Thanks so much for the help...

Bill
Thanks for that additional info that helps a lot. Well, bottom line you have options. The 62-1 compressor wheel will give you a solid 10% more air than the 60-1 you currently have. That's per turbo of course so with 62-1 compressors being the only different part you should be able to hit 1500 HP at the same or very similar boost level and the turbine side wouldn't change so your boost curve should remain the same. That's the cheapest option available. The other option would be to run a pair of GT-K units. It sounds like you have T3 turbines now. If that is correct then you could run a pair of GT-K 550s with a similar size turbine housing. The GT-K 550 has the newer GTK61 compressor wheel which will outflow even the 62-1 at the same boost pressure you have. The downside if that is the most expensive option. The upside is the newer compressor wheel and ported compressor shroud will give you more power across the power band then the twin 62-1s. I hardly ever say what I'm about to say but in your case I have to make an exception. If I was you I would rebuild the units with a 62-1 compressor wheel as the only change. A couple of reasons for this. First it sounds like you have a set up you are very comfortable with. You know what it's going to do and when its going to do it.
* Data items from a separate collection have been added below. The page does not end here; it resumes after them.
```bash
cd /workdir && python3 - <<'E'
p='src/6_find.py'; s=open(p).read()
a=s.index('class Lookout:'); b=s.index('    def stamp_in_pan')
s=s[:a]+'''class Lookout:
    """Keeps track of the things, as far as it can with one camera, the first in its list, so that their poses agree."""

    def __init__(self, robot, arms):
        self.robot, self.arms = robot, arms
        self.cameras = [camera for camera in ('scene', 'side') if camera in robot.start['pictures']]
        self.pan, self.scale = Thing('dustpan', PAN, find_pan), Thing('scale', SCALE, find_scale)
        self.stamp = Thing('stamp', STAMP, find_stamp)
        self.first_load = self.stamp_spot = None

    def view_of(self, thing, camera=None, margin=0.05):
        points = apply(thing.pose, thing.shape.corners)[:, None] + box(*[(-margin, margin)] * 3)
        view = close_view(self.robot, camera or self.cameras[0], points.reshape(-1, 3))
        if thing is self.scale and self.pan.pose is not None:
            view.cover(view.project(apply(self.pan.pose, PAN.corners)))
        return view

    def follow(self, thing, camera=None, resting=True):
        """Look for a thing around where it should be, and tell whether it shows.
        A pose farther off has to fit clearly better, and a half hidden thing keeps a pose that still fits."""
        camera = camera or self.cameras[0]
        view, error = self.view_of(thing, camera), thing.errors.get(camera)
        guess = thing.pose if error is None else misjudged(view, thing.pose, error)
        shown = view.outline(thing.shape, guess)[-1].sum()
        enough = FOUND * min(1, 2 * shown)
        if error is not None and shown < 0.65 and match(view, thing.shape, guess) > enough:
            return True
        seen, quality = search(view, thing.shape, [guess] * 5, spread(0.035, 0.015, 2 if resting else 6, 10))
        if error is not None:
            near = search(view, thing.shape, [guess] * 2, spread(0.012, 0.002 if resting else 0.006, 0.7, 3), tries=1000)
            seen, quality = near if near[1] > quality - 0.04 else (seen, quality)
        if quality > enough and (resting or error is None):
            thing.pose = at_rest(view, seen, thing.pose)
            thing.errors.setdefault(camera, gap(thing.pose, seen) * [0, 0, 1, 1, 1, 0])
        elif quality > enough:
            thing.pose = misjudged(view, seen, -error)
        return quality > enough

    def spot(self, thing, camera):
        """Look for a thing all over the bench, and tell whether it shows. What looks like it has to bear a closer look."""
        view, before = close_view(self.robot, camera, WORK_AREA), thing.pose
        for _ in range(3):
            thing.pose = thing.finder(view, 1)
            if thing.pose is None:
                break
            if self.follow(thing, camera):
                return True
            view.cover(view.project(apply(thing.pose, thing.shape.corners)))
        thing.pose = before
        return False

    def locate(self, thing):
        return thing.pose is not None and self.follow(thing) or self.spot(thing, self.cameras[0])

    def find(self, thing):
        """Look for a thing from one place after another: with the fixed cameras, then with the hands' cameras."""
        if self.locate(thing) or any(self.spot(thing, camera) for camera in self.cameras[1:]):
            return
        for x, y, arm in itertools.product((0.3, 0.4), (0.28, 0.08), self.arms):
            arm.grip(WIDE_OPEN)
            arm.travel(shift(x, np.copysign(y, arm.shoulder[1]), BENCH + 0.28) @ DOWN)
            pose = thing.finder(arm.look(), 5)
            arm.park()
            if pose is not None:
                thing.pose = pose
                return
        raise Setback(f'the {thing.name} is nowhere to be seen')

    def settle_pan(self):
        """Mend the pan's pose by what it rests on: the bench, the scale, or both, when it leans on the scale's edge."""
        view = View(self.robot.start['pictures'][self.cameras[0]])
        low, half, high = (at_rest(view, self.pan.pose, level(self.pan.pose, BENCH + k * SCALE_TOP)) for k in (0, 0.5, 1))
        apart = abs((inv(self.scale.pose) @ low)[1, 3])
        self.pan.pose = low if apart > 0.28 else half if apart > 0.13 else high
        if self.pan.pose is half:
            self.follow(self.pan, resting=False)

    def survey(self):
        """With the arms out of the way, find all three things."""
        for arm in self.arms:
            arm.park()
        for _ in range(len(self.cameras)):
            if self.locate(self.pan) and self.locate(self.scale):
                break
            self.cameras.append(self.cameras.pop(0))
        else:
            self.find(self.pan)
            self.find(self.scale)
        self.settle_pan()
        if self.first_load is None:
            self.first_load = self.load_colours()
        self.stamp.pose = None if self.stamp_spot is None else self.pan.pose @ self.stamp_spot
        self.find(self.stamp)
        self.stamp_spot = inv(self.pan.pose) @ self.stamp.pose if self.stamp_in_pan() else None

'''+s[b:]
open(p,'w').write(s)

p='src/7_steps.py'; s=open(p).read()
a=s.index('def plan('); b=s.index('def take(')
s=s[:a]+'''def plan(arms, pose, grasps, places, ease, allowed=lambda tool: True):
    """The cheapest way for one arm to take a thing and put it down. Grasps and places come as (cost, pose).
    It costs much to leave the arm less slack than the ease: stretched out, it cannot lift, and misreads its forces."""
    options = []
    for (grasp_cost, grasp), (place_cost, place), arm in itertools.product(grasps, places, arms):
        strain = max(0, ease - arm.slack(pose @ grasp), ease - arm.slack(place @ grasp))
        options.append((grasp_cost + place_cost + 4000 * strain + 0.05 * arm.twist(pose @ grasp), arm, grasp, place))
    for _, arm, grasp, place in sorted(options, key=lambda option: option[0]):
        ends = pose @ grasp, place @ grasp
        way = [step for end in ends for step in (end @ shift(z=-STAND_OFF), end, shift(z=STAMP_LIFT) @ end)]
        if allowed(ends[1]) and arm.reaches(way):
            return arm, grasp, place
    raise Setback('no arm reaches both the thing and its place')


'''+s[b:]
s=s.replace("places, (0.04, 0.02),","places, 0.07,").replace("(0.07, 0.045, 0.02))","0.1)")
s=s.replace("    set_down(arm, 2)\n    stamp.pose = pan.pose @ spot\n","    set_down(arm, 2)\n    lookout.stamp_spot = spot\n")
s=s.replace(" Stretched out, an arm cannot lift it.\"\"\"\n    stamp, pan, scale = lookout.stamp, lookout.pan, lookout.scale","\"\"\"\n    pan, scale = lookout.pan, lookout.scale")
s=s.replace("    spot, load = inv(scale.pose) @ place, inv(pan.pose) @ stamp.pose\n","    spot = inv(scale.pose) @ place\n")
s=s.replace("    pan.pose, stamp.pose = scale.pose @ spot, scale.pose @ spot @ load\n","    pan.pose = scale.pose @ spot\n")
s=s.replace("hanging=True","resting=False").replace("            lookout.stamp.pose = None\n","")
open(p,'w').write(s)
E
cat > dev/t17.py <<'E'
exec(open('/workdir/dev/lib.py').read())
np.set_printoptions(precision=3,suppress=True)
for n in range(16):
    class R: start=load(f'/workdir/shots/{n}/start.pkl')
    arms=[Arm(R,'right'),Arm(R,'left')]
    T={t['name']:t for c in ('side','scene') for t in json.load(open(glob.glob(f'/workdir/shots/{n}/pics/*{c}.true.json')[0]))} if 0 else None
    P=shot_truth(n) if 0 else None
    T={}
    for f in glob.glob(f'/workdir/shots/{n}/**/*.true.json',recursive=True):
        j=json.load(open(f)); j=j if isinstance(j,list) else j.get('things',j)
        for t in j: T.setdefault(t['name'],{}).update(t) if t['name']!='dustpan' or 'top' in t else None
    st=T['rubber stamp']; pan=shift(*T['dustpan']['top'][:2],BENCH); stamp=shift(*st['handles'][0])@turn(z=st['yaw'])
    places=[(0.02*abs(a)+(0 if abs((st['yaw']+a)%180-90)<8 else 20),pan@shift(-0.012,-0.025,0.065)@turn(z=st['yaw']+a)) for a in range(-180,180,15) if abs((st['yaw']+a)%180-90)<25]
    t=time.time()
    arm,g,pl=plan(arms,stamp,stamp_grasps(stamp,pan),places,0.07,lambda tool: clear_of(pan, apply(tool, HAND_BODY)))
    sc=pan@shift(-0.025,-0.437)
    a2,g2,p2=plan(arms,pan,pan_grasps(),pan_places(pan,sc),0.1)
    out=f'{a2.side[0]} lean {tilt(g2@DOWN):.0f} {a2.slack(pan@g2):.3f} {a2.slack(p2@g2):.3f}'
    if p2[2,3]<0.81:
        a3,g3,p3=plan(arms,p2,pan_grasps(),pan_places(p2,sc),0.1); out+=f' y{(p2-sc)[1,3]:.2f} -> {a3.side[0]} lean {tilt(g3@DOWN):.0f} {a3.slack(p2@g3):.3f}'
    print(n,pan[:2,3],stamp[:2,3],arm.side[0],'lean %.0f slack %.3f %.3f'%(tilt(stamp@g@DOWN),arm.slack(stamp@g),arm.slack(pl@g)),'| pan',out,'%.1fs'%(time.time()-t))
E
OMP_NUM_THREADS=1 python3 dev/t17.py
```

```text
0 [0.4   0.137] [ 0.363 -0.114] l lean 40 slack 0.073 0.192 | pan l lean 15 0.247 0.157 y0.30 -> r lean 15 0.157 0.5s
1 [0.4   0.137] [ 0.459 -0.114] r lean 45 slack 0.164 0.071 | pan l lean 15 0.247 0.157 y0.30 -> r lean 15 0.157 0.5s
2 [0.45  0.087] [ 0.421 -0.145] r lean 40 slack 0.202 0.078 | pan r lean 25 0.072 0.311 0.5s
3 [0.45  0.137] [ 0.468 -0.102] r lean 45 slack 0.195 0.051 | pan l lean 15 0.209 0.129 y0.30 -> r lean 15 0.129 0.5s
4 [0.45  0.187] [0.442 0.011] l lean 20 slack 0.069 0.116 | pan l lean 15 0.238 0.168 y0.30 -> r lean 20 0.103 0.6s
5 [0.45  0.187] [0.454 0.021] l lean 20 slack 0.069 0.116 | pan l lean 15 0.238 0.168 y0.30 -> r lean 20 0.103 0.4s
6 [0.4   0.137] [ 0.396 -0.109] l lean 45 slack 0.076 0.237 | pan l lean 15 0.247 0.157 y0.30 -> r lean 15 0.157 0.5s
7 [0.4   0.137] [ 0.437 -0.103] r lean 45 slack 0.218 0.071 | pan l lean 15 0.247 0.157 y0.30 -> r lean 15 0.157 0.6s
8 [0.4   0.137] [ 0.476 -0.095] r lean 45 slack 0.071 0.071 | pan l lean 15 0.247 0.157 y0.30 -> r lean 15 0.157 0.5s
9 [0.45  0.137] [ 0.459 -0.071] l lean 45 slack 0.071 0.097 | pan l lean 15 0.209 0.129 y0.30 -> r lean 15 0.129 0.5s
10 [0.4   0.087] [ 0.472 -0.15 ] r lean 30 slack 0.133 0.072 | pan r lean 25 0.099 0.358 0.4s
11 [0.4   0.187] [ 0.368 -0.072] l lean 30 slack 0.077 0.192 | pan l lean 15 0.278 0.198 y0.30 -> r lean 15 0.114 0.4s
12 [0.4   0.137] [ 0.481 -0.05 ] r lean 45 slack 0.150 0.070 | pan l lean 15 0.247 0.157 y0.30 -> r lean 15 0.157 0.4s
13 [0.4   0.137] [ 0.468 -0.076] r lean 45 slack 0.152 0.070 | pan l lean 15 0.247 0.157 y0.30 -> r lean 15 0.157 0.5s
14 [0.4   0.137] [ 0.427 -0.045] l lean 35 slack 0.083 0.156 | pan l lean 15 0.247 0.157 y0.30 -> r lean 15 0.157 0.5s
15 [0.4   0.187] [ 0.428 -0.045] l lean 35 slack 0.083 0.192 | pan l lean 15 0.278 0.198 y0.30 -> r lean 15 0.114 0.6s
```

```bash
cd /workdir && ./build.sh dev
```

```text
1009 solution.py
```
In a sand car I KNOW that's important. Especially if you are charging up a big hill and expect the engine to do a specific thing at a specific RPM in your climb. Given that you seem fairly happy with your set up and know how it will react the 62-1 compressor upgrades makes the most sense. It's flow profile and boost response is almost identical to the 60-1 you have now just with more CFM per turbo at the same pressure ratio. That get's you to the 1500 HP goal you want without having to up the boost or alter your cars boost repsonse at all. The flip side is if you go with new turbos you have a chance to completely change things around. You could play with all the new options Turbonetics has available and pick the one you want based on what your long term goals are. If 1500 HP is going to be it for a while stick with the 62-1 compressor wheel upgrade. If you have a feeling you'll want 2000 HP in a couple months then we should talk new turbo. If I was you, 62-1 upgrade is the way I would go.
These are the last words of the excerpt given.